Use multiple parameters to study change in asthma status including symptom score, pulmonary function, and change in medication.
Long term follow up
Follow up should ideally include serial monitoring of asthma control parameters and reflux; preferably these should be documented after discontinuation of reflux therapy also.
(1) Use of precise definitions
For asthma—Subjects recruited should have demonstrable reversibility of airway constriction or PEFR variability or objective pulmonary function parameters of asthma or documented airway hyper-responsiveness, before being labelled as having asthma.
For GOR—GOR must be diagnosed by a 24 hour pH study, preferably with documentation of reflux index, number of reflux episodes, percentage of time pH <4.0 during sleep, and correlation of pH changes with episodes of cough and exacerbation of asthma. The quality of pH study may be improved by simultaneous measurement of proximal and distal pH using dual probes and the measurement of PEFR and FEV1 during or immediately after a reflux episode.
(2) Appropriate study design
Future trials must not be undertaken in the absence of an appropriate sample size. They must be necessarily double blinded, placebo controlled randomised trials, preferably incorporating a crossover design.
(3) Outcome measures
These must be precise and always include one or more objective measurements in addition to changes in subjective aspects. It will be useful to measure GOR serially in patients during follow up and correlate changes with alterations in objective pulmonary measurements.
(4) Follow up
Future studies must be designed with a long term follow up including monitoring after discontinuation of reflux therapy, so that the effects of antireflux and antiasthma therapy on asthma control and GOR can be studied.

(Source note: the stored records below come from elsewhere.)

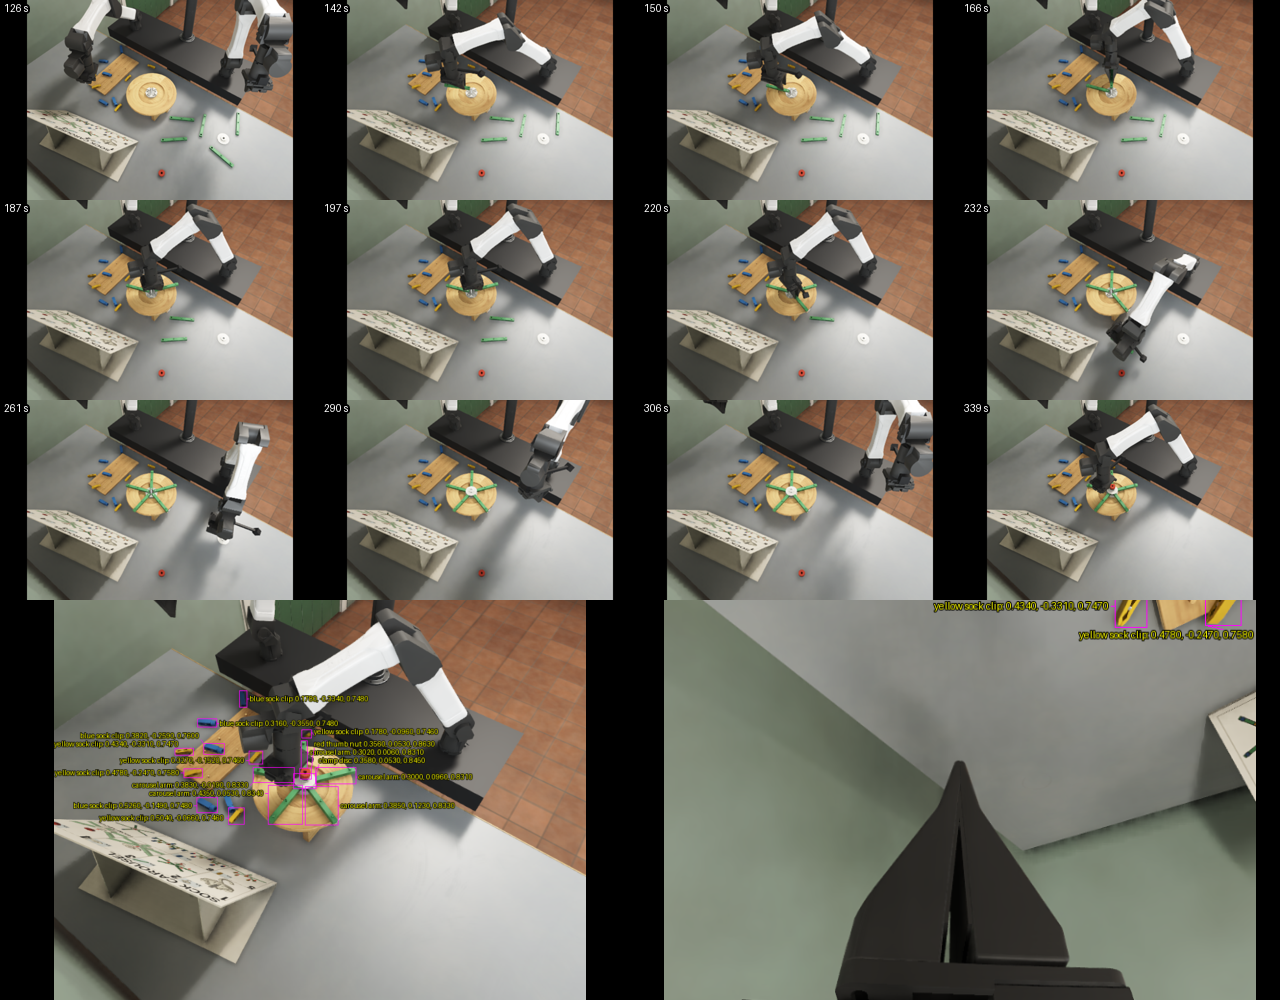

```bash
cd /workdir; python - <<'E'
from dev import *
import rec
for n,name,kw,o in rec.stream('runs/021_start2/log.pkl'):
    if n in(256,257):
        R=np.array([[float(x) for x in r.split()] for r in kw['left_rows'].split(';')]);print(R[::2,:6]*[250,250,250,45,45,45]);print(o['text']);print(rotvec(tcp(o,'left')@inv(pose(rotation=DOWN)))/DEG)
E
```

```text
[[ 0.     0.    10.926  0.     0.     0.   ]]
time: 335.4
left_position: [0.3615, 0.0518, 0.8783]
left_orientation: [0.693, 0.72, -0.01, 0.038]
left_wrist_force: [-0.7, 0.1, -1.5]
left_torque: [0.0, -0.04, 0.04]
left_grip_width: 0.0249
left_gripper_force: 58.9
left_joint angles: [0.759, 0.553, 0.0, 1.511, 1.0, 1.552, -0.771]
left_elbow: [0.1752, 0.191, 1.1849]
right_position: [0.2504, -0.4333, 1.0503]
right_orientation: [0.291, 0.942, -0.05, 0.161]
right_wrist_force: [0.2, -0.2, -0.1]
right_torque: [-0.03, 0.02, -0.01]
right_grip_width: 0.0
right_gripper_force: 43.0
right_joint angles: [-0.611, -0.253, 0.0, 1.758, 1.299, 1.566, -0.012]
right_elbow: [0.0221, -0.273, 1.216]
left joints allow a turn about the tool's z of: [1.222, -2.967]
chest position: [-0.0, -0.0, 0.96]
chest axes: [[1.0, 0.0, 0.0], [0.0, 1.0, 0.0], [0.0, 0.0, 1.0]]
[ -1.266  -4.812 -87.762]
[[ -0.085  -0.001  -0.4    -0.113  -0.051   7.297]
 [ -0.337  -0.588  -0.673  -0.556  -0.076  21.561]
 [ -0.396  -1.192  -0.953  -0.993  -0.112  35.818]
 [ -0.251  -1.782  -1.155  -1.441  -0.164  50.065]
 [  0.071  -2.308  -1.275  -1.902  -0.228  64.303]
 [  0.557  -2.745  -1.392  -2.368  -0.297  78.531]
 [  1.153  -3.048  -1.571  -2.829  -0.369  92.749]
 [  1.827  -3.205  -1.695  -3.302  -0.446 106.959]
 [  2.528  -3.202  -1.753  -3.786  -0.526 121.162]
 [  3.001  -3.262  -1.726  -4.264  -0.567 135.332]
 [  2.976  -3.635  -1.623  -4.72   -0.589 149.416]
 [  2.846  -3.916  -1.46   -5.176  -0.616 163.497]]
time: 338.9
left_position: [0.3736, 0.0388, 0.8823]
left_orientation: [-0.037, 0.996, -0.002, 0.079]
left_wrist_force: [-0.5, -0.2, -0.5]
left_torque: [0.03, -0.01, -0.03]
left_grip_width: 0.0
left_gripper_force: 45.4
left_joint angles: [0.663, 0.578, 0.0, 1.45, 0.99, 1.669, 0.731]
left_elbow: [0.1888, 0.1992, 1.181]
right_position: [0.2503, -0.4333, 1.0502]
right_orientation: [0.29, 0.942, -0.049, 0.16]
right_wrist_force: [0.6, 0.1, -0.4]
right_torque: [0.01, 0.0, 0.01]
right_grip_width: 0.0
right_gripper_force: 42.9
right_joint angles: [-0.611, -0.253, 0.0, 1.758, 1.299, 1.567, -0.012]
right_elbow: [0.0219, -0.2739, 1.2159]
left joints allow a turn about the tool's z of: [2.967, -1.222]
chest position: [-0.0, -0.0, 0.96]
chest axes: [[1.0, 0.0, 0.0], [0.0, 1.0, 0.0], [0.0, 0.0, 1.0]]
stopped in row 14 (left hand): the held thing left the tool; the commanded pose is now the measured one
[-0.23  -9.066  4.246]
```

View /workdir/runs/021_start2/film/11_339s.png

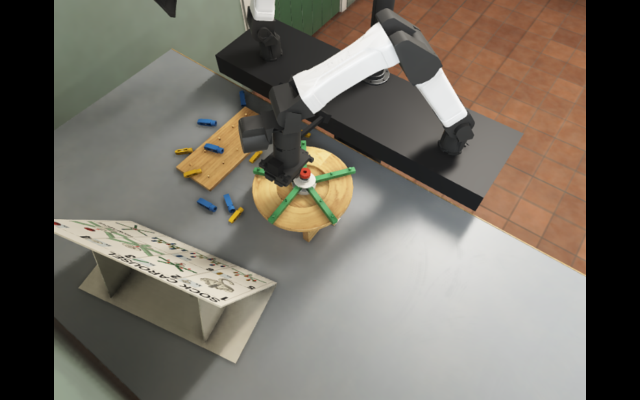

Although there is no dearth in the quantity of scientific literature suggesting a possible connection between asthma and GOR, the quality of many studies and the results and conclusions drawn need to be interpreted with caution. Currently, there is no evidence that treatment of GOR consistently improves outcome in bronchial asthma. Future trials need to be properly designed to address these issues.